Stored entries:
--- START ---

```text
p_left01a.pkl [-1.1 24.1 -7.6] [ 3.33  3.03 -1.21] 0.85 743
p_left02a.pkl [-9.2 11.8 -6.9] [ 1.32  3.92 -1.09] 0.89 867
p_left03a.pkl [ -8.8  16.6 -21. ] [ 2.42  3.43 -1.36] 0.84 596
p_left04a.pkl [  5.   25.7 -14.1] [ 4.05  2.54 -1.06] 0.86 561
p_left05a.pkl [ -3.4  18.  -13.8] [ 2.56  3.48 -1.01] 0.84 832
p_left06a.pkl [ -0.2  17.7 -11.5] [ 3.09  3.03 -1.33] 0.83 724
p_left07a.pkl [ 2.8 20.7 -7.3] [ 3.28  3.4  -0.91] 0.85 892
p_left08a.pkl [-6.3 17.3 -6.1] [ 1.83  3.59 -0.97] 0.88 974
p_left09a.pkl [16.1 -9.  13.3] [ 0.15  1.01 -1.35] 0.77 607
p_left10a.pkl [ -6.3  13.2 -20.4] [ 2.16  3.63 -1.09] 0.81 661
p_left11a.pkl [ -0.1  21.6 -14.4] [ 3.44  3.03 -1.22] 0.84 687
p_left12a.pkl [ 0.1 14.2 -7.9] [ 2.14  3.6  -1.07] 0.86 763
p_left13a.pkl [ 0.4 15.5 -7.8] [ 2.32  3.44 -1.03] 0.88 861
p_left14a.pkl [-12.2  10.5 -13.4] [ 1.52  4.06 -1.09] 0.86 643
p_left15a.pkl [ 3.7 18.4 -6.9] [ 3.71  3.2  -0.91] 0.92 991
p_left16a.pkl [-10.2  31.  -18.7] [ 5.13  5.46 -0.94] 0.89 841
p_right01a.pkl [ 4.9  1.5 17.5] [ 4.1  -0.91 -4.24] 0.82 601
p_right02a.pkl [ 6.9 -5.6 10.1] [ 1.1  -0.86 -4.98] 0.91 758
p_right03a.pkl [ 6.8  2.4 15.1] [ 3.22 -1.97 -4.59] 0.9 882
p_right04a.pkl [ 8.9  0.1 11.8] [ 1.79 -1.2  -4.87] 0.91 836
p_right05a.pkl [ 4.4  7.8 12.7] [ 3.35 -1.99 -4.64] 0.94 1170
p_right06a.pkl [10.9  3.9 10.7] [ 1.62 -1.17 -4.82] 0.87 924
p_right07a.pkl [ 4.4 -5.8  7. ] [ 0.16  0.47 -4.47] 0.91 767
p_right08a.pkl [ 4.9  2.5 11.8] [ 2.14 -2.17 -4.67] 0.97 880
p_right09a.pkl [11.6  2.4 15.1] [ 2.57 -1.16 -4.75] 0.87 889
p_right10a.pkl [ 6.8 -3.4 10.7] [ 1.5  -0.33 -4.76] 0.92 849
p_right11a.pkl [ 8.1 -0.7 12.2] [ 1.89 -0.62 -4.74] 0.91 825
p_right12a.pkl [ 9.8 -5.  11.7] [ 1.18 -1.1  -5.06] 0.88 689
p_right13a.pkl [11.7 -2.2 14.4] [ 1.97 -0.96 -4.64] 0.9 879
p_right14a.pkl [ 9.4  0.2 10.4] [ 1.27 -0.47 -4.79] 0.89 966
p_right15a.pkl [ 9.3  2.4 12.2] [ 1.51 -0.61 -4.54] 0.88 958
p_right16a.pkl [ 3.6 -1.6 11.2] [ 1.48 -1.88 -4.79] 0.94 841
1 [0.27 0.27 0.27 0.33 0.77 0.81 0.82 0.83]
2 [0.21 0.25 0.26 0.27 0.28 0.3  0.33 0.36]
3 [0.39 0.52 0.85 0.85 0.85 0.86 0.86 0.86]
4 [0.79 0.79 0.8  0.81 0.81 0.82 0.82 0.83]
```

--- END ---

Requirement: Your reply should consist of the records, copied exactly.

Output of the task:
```text
p_left01a.pkl [-1.1 24.1 -7.6] [ 3.33  3.03 -1.21] 0.85 743
p_left02a.pkl [-9.2 11.8 -6.9] [ 1.32  3.92 -1.09] 0.89 867
p_left03a.pkl [ -8.8  16.6 -21. ] [ 2.42  3.43 -1.36] 0.84 596
p_left04a.pkl [  5.   25.7 -14.1] [ 4.05  2.54 -1.06] 0.86 561
p_left05a.pkl [ -3.4  18.  -13.8] [ 2.56  3.48 -1.01] 0.84 832
p_left06a.pkl [ -0.2  17.7 -11.5] [ 3.09  3.03 -1.33] 0.83 724
p_left07a.pkl [ 2.8 20.7 -7.3] [ 3.28  3.4  -0.91] 0.85 892
p_left08a.pkl [-6.3 17.3 -6.1] [ 1.83  3.59 -0.97] 0.88 974
p_left09a.pkl [16.1 -9.  13.3] [ 0.15  1.01 -1.35] 0.77 607
p_left10a.pkl [ -6.3  13.2 -20.4] [ 2.16  3.63 -1.09] 0.81 661
p_left11a.pkl [ -0.1  21.6 -14.4] [ 3.44  3.03 -1.22] 0.84 687
p_left12a.pkl [ 0.1 14.2 -7.9] [ 2.14  3.6  -1.07] 0.86 763
p_left13a.pkl [ 0.4 15.5 -7.8] [ 2.32  3.44 -1.03] 0.88 861
p_left14a.pkl [-12.2  10.5 -13.4] [ 1.52  4.06 -1.09] 0.86 643
p_left15a.pkl [ 3.7 18.4 -6.9] [ 3.71  3.2  -0.91] 0.92 991
p_left16a.pkl [-10.2  31.  -18.7] [ 5.13  5.46 -0.94] 0.89 841
p_right01a.pkl [ 4.9  1.5 17.5] [ 4.1  -0.91 -4.24] 0.82 601
p_right02a.pkl [ 6.9 -5.6 10.1] [ 1.1  -0.86 -4.98] 0.91 758
p_right03a.pkl [ 6.8  2.4 15.1] [ 3.22 -1.97 -4.59] 0.9 882
p_right04a.pkl [ 8.9  0.1 11.8] [ 1.79 -1.2  -4.87] 0.91 836
p_right05a.pkl [ 4.4  7.8 12.7] [ 3.35 -1.99 -4.64] 0.94 1170
p_right06a.pkl [10.9  3.9 10.7] [ 1.62 -1.17 -4.82] 0.87 924
p_right07a.pkl [ 4.4 -5.8  7. ] [ 0.16  0.47 -4.47] 0.91 767
p_right08a.pkl [ 4.9  2.5 11.8] [ 2.14 -2.17 -4.67] 0.97 880
p_right09a.pkl [11.6  2.4 15.1] [ 2.57 -1.16 -4.75] 0.87 889
p_right10a.pkl [ 6.8 -3.4 10.7] [ 1.5  -0.33 -4.76] 0.92 849
p_right11a.pkl [ 8.1 -0.7 12.2] [ 1.89 -0.62 -4.74] 0.91 825
p_right12a.pkl [ 9.8 -5.  11.7] [ 1.18 -1.1  -5.06] 0.88 689
p_right13a.pkl [11.7 -2.2 14.4] [ 1.97 -0.96 -4.64] 0.9 879
p_right14a.pkl [ 9.4  0.2 10.4] [ 1.27 -0.47 -4.79] 0.89 966
p_right15a.pkl [ 9.3  2.4 12.2] [ 1.51 -0.61 -4.54] 0.88 958
p_right16a.pkl [ 3.6 -1.6 11.2] [ 1.48 -1.88 -4.79] 0.94 841
1 [0.27 0.27 0.27 0.33 0.77 0.81 0.82 0.83]
2 [0.21 0.25 0.26 0.27 0.28 0.3  0.33 0.36]
3 [0.39 0.52 0.85 0.85 0.85 0.86 0.86 0.86]
4 [0.79 0.79 0.8  0.81 0.81 0.82 0.82 0.83]
```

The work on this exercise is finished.